Process confliction C#


I have the following code:

while (condition == true)
{
    //First part
    using (var stream = File.Create(audioPath))
    {
        using (WaveFileWriter writer = new WaveFileWriter(stream, waveFormat))
        {
            writer.Write(audioBytes.ToArray(), 0, audioBytes.ToArray().Length);
        }
    }
    //Second part
    using (Process.Start("cmd.exe", commands)) { };
    Thread.Sleep(1000);
}

The first part saves a byte array to an audio file, then the second part of my code runs a .cmd file that does some processing on the code. However, this above code returns the error

the process cannot access the file (audioPath) because it is being used by another process.

I have read some other answers and have encountered this problem before but always managed to solve it with a using statement.

Both parts run correcly independently (when the other part is commented out). I am running this on Windows Server 2016 if that has any affect.
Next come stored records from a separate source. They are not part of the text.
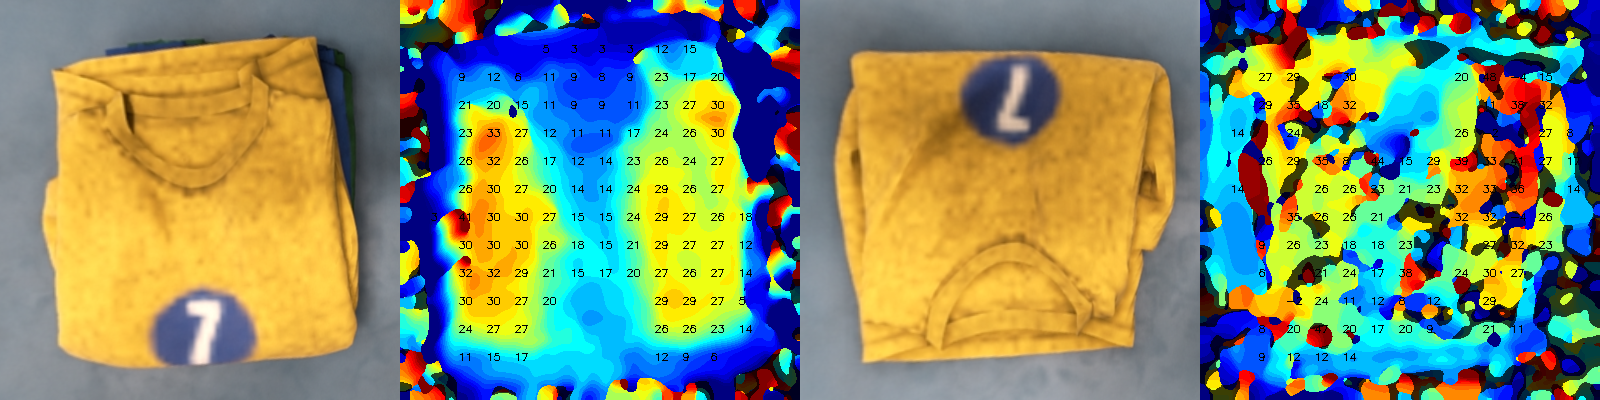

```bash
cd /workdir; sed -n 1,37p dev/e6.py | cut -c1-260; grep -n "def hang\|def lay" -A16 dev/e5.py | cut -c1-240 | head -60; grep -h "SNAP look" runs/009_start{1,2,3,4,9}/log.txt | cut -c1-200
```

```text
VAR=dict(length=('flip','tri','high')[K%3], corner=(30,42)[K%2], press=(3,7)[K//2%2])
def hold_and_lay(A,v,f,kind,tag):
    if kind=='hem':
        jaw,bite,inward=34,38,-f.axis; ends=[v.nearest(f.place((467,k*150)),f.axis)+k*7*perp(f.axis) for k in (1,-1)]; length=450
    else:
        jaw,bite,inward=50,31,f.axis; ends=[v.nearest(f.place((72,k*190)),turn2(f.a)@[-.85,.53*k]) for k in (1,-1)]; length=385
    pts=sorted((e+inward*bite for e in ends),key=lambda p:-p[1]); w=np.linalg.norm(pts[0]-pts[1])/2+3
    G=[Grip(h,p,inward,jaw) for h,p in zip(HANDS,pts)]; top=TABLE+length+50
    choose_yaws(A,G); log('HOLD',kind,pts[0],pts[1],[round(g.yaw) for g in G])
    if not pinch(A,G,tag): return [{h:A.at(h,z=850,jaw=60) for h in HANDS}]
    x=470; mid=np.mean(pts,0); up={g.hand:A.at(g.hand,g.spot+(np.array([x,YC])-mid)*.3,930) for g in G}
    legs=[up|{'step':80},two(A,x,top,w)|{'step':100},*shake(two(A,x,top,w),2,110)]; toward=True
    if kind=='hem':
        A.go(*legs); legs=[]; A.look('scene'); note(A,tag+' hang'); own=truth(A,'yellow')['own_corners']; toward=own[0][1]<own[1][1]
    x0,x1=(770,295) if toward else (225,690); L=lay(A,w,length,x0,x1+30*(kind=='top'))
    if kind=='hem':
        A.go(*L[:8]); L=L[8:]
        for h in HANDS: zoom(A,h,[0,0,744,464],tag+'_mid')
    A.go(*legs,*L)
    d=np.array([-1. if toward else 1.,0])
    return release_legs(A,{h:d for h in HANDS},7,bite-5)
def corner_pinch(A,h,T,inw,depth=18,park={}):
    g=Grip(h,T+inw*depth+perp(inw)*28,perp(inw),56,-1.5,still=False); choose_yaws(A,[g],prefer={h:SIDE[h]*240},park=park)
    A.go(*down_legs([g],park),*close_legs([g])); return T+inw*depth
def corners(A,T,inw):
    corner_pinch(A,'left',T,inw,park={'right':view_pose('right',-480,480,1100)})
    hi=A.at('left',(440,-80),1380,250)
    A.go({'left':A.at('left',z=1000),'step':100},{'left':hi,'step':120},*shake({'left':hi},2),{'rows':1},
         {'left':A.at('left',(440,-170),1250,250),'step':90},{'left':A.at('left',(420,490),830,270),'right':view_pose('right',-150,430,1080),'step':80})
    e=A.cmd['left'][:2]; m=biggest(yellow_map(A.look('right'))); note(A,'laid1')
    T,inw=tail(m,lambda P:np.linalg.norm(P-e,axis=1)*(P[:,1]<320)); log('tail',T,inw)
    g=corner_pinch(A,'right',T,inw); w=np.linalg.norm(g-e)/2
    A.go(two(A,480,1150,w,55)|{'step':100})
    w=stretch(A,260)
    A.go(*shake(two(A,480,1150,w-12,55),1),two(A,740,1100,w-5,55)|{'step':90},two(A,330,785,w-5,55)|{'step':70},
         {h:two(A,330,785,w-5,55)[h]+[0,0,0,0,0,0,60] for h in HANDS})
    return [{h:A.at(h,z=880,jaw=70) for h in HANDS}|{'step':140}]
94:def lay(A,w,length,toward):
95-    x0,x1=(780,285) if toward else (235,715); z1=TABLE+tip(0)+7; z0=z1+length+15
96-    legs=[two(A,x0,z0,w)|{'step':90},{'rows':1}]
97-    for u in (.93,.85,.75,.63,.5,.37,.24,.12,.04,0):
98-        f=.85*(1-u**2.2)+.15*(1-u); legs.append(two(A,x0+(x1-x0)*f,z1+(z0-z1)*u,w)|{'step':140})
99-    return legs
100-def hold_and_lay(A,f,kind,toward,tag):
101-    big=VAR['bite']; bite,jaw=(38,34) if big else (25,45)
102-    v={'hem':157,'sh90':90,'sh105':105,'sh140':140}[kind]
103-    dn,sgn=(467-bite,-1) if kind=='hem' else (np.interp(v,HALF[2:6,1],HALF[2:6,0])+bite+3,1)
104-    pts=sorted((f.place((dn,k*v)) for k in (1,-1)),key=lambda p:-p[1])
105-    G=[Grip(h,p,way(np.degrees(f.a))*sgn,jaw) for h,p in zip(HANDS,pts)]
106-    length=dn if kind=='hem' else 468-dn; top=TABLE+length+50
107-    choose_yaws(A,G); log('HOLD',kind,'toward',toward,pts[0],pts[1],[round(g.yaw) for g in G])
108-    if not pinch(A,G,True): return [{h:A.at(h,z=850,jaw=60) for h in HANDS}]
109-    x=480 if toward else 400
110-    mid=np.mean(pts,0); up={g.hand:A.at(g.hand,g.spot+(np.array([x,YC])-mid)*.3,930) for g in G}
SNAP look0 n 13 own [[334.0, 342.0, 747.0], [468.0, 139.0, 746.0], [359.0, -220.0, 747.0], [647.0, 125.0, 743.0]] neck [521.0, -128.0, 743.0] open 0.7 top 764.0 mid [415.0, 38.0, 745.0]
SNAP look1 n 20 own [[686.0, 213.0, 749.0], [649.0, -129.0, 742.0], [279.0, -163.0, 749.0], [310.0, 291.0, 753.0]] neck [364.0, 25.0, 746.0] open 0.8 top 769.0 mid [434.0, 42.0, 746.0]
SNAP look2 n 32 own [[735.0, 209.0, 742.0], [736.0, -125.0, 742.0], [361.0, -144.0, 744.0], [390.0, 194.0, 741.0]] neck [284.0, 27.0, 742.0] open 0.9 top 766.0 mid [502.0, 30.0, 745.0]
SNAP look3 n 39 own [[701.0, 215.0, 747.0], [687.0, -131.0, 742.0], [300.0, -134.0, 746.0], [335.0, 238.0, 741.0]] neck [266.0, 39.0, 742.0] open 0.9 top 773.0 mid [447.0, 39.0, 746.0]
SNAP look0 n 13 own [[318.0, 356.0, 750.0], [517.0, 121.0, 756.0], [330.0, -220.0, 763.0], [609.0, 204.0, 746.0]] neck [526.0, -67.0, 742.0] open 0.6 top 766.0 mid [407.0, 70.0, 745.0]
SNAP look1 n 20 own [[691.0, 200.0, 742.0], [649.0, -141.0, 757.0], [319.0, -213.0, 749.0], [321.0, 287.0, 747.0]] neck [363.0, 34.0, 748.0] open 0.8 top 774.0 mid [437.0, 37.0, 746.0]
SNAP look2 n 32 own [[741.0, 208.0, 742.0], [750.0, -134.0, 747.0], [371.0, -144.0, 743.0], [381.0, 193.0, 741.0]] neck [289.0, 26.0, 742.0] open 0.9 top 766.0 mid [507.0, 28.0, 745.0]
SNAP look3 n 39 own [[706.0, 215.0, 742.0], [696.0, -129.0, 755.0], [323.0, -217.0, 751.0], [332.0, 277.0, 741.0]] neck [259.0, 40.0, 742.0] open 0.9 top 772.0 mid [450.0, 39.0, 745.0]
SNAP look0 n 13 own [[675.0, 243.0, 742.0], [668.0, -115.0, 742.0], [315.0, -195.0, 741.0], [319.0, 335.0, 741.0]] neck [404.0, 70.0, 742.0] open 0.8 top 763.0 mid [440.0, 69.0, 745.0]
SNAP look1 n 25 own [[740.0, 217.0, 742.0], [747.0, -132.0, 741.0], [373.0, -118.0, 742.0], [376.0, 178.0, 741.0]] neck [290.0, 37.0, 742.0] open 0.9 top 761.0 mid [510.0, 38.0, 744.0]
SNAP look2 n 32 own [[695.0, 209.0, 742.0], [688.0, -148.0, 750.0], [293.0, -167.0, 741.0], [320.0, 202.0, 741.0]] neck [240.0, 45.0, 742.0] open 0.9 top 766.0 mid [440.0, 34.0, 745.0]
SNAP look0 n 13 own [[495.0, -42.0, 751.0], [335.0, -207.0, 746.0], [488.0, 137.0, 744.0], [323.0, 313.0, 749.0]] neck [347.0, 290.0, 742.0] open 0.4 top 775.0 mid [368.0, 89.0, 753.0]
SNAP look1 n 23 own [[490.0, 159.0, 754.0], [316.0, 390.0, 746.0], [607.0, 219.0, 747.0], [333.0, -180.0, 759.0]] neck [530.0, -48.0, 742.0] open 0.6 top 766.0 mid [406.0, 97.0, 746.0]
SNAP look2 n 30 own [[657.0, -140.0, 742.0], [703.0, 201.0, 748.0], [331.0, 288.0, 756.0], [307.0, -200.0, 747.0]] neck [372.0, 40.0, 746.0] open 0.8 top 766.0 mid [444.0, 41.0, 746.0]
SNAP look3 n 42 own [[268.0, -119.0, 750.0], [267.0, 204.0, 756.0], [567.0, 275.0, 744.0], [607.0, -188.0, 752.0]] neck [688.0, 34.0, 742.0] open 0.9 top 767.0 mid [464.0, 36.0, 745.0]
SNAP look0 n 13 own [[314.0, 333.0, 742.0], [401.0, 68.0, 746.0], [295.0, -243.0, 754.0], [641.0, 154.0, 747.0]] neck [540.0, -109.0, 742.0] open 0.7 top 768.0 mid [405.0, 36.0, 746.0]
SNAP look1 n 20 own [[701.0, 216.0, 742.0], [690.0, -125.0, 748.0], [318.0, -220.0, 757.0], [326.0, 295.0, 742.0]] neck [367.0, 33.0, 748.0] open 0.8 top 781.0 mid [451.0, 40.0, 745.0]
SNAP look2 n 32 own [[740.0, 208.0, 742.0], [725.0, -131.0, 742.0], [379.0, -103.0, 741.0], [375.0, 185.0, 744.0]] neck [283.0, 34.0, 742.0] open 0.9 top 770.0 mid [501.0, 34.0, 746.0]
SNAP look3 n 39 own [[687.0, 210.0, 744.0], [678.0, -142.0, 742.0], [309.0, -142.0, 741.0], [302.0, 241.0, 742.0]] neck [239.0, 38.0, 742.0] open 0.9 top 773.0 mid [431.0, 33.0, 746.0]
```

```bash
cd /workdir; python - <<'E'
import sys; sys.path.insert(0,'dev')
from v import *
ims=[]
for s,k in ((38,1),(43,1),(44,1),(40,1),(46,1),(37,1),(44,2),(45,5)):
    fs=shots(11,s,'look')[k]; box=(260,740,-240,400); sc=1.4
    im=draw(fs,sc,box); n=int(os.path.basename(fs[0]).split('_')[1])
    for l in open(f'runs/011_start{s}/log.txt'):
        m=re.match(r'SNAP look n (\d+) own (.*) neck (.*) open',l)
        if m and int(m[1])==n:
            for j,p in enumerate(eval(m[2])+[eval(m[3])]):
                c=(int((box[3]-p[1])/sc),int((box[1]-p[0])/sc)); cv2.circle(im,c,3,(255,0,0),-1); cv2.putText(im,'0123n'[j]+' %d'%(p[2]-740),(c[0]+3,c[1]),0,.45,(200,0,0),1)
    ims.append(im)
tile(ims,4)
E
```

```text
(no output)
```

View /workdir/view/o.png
I have added permissions to the folder/file also and because they both work independently, I doubt it's a permissions issue.

Is it possible that the using statement is not disposing correctly?


Solution

  • Are you really generating files by the same name? audioPath doesn't seem to change.

    while (condition == true)
    {
        //First part
        using (var stream = File.Create(audioPath))
        {
            using (WaveFileWriter writer = new WaveFileWriter(stream, waveFormat))
            {
                writer.Write(audioBytes.ToArray(), 0, audioBytes.ToArray().Length);
            }
        }
        //Second part
        using (Process.Start("cmd.exe", commands)) { };
        Thread.Sleep(1000);
    }
    

    Consider the following:

    1. The auditPath is written.
    2. The cmd-command starts using it - you don't wait for it to finish.
    3. Since you don't wait for it to finish, the loop enters the next iteration and a new auditPath is written while the cmd-command already is using the "previous" one.

    alternatively

    1. Before the cmd-command actually has started (but after the Process.Start() has already completed), the loop comes to the next iteration and opens a new "version" of auditPath, writing to it.
    2. The cmd-command finally starts to access the file and you get the seen error.

    All in all you have a race condition here. Make sure you wait for Process to finish, e.g.

    using (var proc = Process.Start(...)) 
    {
       proc.WaitForExit();
       // You might want to check `proc.ExitCode`, etc.
    }
    

    before running the next loop-cycle.

    Key take-away: Process.Start() is not synchronous. If you need to wait for the launched command to finish, you need to explicitly do it, otherwise it continues to run in the background and might interfere with your other logic - as it currently does.